Besides the tremendous growth in unique and paradigm-shifting treatments, one of the biggest game-changing concepts for cancer patients is the notion that every tumor is different. While all cancer cells share certain biological similarities, individual tumors, even within the same type of cancer, exhibit a variety of differences which are becoming increasingly easier to detect using genetic and molecular profiling technologies. Even tumors within the same patient can have distinctly different characteristics, or characteristics within then same tumor which evolve over time. When it comes to cancer treatments, the long-held view that “one size fits all” is slowly being replaced with individualized treatments as part of personalized medicine.

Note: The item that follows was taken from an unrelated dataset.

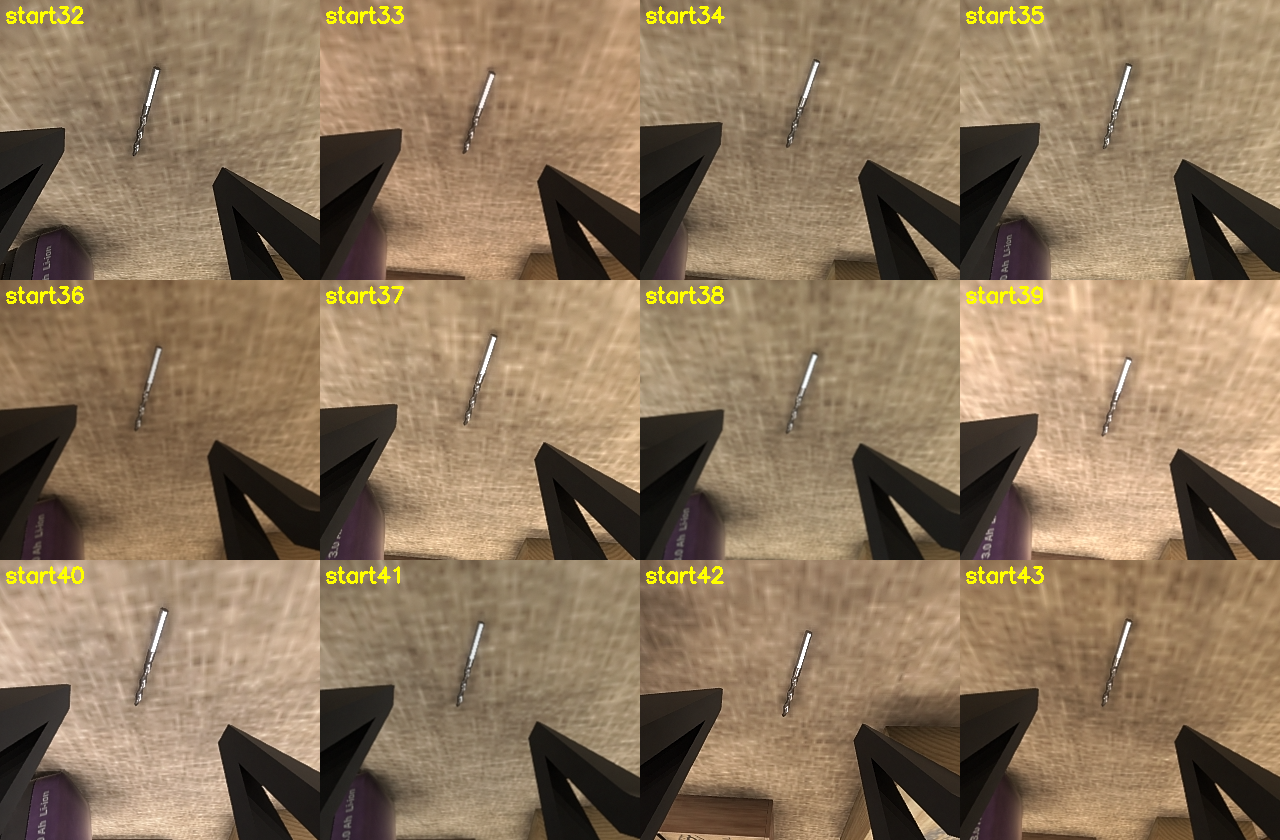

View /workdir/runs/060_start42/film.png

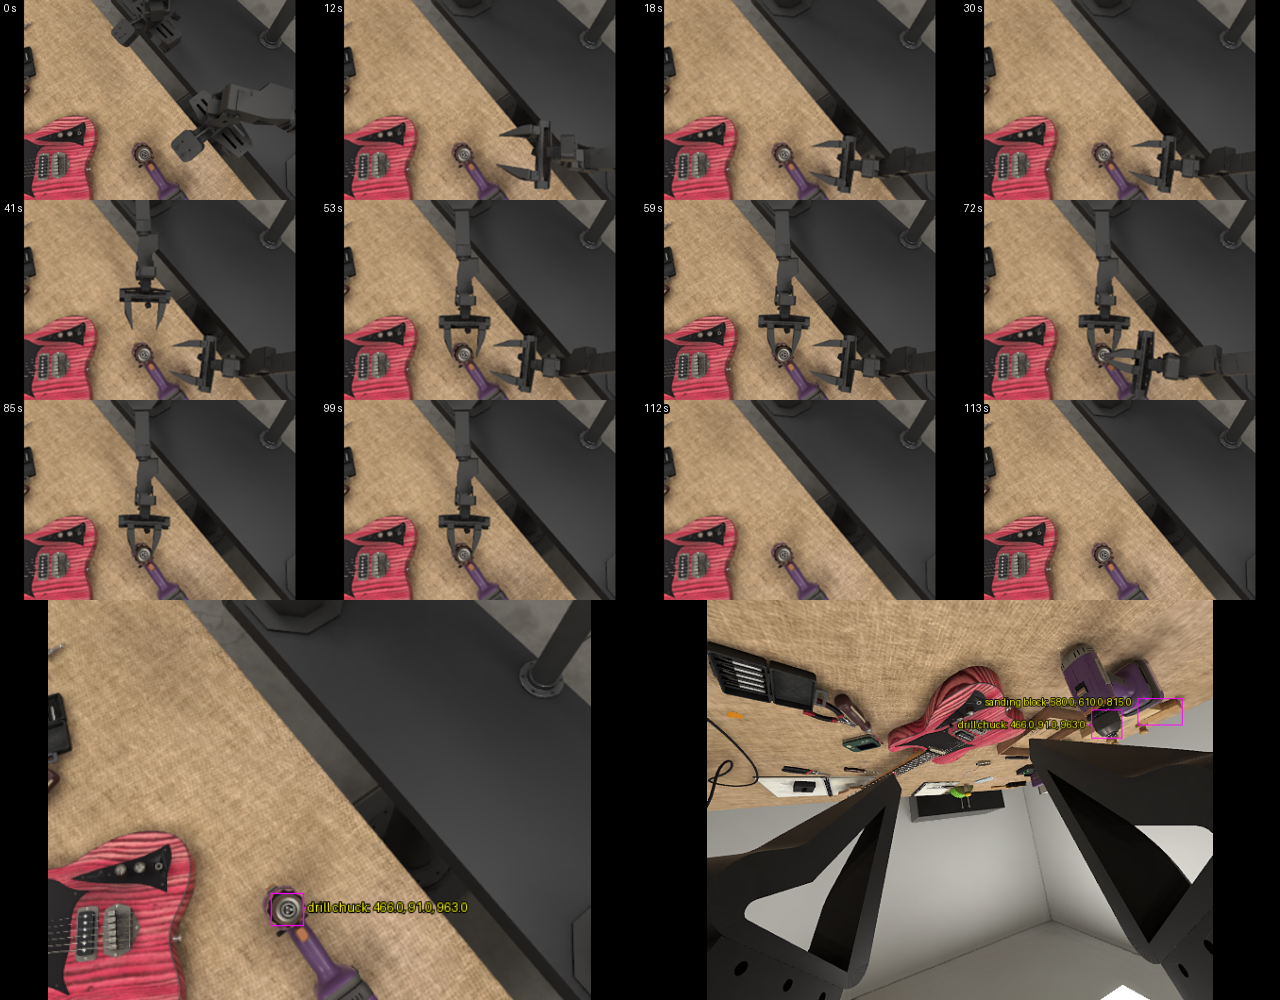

At Massachusetts General Hospital, Dr. Keith Flaherty began testing individual patient tumors for genetic mutations and cell surface proteins he could then use to identify drugs which might be activated by those characteristics. In 2013, he teamed up with the pharmaceutical company AstraZeneca to use computer algorithms to identify combinations of treatments for individual tumors which might otherwise be unknown.
Most cancer patients today are treated with “one size fits all” chemotherapy and radiation treatments based on pivotal Phase III trials which established the current standard of care, even though it is readily established that a large portion of patients may not see any benefit from such treatments. Cancer patients at comprehensive cancer centers with specialized treatment clinics often receive sophisticated genetic and molecular profiling of tumor samples which help determine treatment regimens. In a Boston Globe interview in 2013, Edward Abrahams, president of the Personalized Medicine Coalition, an education and advocacy organization located in Washington, said, “At the end of the day, what we want to do is move away from one-size-fits-all medicine.”
Today Flaherty is the principal investigator for the National Cancer Institute’s Molecular Analysis for Therapy Choice Program (MATCH) phase II trial, which pairs next-generation tumor profiles with existing drugs which target specific genetic mutations. The MATCH trial is open to adult and pediatric patients with refractory tumors—cancers which have not responded to standard treatments and have relapsed.
The trial has already seen some profound successes. As the New York Times reported Feb. 25, many patients have seen their cancers completely disappear with treatments never designed with their type of cancer in mind. Dr. Richard Pazdur, who has been the FDA’s Director of the Office of Oncology Drug Products for the past decade, is watching these successes with great interest. He explains, “Conventional therapy might give a response rate of 10 or 20 percent.” But with individualized treatments, he’s seeing response rates of 50 to 60 percent. Response rates that high lead Pazdur to wonder whether it make sense to do a randomized or Phase III trial. “These are response rates we haven’t seen before in diseases” he says.
The NCI Match trial hopes to sequence the DNA of at least 3,000 tumors, pair each one with a likely drug, and then provide publish the results. The relatively inexpensive cost of DNA analysis is helping to make individualized cancer treatments practical. Other attempts to developed individualized chemo regimens involve chemosensitivity testing which subjects tumor samples to a wide variety of FDA-approved chemo drugs. But genetic and molecular profiling is much more efficient and flexible, theoretically allowing tumor profiles to be tested against the mechanism of any substance, including over-the-counter drugs or even food ingredients.’